Okay. So Kate, let's talk about how one actually goes about measuring the degree to which a given stock is a value stock. As you know, Style Analytics is all about measuring the sub factors for each stock and each portfolio. The traditional way to measure value established by Fama and French, back in the 90's, they used book-to-price ratio. Now we of course measure that, but we also provide over 20 different measures of "valueness." And last year we even wrote a paper about how free cashflow yield looks to provide a better measure of "valueness" than book-to-price, especially for modern companies, because it handles intangibles better. Now we don't advocate using any one measure, but rather always a number of them. And we certainly don't advocate using someone else's scripted formula. So each of our clients differentiates themselves based on their own way of evaluating each of these factors and in your case valueless. So how do you do it?

Kate Mead:

Yeah, so I think our process is one that tends to be pretty heavily cashflow focused primarily because that correlates extremely well with how companies create value over time. But we don't use one singular metric. We have a mosaic approach. We look at free cashflow multiples. We look at free cashflow yield. We do balance sheet adjusted valuation metrics. So, enterprise value to unlevered free cash flow. We look at normalized earnings and normalized free cash flow over time. We use DCF's [Discounted Cash Flows] and reverse DCF's as another tool to help triangulate not only what the potential opportunity is, but importantly, where can you expect to get downside support?

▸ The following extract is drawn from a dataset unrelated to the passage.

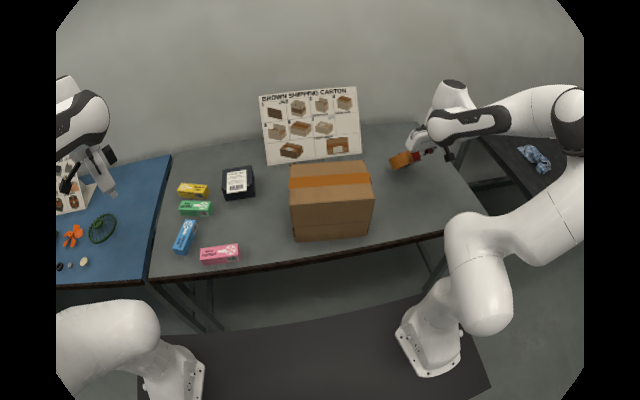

So our investment philosophy has always been, if we do a really good job, not losing our client's money, where the rest is going to almost take care of itself. So thinking about those downside risks and scenarios is a really important part of our process, and valuation is a very critical piece of that downside support. I think that book-to-price or book valuation metrics have really been. I think we're , you know, historically where there's been a lot of emphasis, whether it's in the index construction, or more quantitative methodologies. And I think if you were to go back to the 1970s and probably to the mid eighties, that kind of made sense. A lot of businesses had hard assets, it was more manufacturing led and there was a greater degree of correlation between how companies created value and the book value - you know , book value and book value growth, and what you were paying for that. I think because of the growth in intangibles and intangibles today are about 85% of assets, that book value metric is less important across the board.